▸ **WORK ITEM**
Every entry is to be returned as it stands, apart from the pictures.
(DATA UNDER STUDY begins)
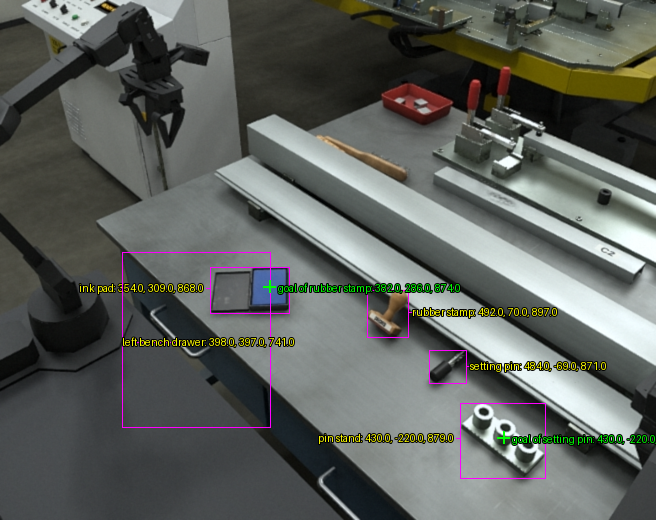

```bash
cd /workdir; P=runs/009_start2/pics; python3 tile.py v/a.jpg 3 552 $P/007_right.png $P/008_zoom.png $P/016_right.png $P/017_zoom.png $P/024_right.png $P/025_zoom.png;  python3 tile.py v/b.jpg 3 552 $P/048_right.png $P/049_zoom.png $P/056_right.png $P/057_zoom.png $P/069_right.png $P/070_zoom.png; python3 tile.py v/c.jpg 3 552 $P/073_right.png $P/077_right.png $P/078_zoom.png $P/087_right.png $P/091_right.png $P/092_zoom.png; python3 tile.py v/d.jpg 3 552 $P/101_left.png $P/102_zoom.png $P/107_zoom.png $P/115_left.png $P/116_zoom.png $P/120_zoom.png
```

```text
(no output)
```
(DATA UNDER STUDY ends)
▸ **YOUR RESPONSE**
```bash
cd /workdir; P=runs/009_start2/pics; python3 tile.py v/a.jpg 3 552 $P/007_right.png $P/008_zoom.png $P/016_right.png $P/017_zoom.png $P/024_right.png $P/025_zoom.png;  python3 tile.py v/b.jpg 3 552 $P/048_right.png $P/049_zoom.png $P/056_right.png $P/057_zoom.png $P/069_right.png $P/070_zoom.png; python3 tile.py v/c.jpg 3 552 $P/073_right.png $P/077_right.png $P/078_zoom.png $P/087_right.png $P/091_right.png $P/092_zoom.png; python3 tile.py v/d.jpg 3 552 $P/101_left.png $P/102_zoom.png $P/107_zoom.png $P/115_left.png $P/116_zoom.png $P/120_zoom.png
```

```text
(no output)
```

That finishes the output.